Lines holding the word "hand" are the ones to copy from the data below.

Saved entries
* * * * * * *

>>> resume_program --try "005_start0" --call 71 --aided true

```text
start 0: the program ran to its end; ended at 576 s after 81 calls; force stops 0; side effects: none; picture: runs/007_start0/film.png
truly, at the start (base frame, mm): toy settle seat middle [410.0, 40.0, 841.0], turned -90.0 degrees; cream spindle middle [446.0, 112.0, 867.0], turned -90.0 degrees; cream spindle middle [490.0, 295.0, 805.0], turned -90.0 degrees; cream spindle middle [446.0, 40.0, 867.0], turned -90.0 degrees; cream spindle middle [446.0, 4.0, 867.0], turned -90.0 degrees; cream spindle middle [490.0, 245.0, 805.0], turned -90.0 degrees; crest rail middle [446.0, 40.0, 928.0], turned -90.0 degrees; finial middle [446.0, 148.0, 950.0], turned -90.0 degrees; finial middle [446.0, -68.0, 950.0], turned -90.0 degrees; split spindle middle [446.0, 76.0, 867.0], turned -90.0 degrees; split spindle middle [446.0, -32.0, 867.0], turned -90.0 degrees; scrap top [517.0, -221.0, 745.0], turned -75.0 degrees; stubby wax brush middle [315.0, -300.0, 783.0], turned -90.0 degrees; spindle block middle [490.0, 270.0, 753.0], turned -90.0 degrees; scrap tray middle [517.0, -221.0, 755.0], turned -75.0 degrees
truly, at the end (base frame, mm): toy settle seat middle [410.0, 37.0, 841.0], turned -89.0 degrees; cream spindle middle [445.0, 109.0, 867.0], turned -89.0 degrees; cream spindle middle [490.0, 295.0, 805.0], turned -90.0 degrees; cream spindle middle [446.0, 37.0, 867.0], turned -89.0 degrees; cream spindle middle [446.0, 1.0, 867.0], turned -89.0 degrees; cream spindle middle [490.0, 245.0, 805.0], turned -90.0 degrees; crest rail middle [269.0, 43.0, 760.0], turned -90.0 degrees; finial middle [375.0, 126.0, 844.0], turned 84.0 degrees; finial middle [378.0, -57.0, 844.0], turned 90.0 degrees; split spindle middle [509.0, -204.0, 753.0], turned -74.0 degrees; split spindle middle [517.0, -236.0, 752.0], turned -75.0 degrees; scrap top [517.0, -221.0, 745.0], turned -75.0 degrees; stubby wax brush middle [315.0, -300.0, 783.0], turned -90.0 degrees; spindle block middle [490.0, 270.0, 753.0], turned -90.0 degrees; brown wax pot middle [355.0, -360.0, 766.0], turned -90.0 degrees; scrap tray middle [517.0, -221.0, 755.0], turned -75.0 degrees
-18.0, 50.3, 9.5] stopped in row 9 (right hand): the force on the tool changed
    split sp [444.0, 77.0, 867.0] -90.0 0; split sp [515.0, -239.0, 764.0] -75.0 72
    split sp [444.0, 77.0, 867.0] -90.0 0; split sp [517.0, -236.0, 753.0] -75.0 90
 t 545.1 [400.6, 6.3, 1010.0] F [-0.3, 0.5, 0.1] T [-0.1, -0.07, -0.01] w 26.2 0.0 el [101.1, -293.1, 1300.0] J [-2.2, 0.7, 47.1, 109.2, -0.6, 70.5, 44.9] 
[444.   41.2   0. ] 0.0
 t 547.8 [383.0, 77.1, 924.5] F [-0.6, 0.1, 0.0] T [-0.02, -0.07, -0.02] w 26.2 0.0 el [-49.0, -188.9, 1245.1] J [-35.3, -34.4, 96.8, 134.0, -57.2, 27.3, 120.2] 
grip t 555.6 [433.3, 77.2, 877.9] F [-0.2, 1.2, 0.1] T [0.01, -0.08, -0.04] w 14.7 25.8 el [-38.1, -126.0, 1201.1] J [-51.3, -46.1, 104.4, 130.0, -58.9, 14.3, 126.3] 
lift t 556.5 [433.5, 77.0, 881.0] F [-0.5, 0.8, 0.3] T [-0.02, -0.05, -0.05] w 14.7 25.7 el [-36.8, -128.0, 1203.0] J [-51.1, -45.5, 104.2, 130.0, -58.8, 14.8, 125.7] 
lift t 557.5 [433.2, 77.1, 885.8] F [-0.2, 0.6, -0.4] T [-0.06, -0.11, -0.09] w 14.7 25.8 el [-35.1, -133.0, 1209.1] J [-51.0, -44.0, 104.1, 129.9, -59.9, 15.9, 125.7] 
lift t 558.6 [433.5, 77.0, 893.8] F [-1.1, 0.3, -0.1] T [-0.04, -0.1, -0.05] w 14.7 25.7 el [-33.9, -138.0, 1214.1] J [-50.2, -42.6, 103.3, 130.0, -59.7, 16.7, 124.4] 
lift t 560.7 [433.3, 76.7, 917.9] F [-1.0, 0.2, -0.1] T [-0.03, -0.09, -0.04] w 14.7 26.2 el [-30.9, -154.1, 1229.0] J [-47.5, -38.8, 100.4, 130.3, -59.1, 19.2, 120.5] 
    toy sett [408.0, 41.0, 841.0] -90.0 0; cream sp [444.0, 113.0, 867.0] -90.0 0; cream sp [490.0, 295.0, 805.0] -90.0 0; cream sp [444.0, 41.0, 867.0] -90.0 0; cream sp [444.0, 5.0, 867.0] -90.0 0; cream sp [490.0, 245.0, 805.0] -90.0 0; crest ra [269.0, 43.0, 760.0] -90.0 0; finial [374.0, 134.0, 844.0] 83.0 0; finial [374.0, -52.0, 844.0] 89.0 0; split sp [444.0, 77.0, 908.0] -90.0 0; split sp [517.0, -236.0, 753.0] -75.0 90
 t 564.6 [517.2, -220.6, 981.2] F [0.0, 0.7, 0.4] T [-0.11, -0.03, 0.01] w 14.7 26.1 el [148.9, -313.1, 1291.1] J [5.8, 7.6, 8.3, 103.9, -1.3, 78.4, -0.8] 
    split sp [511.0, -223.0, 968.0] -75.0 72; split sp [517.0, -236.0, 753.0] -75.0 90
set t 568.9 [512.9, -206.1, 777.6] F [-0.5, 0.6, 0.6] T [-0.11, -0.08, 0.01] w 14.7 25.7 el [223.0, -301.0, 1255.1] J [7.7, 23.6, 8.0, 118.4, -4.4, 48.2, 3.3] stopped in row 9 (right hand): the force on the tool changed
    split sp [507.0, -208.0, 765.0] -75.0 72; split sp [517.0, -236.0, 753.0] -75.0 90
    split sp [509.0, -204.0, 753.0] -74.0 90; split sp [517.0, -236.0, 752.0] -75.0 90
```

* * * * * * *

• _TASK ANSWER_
-18.0, 50.3, 9.5] stopped in row 9 (right hand): the force on the tool changed
set t 568.9 [512.9, -206.1, 777.6] F [-0.5, 0.6, 0.6] T [-0.11, -0.08, 0.01] w 14.7 25.7 el [223.0, -301.0, 1255.1] J [7.7, 23.6, 8.0, 118.4, -4.4, 48.2, 3.3] stopped in row 9 (right hand): the force on the tool changed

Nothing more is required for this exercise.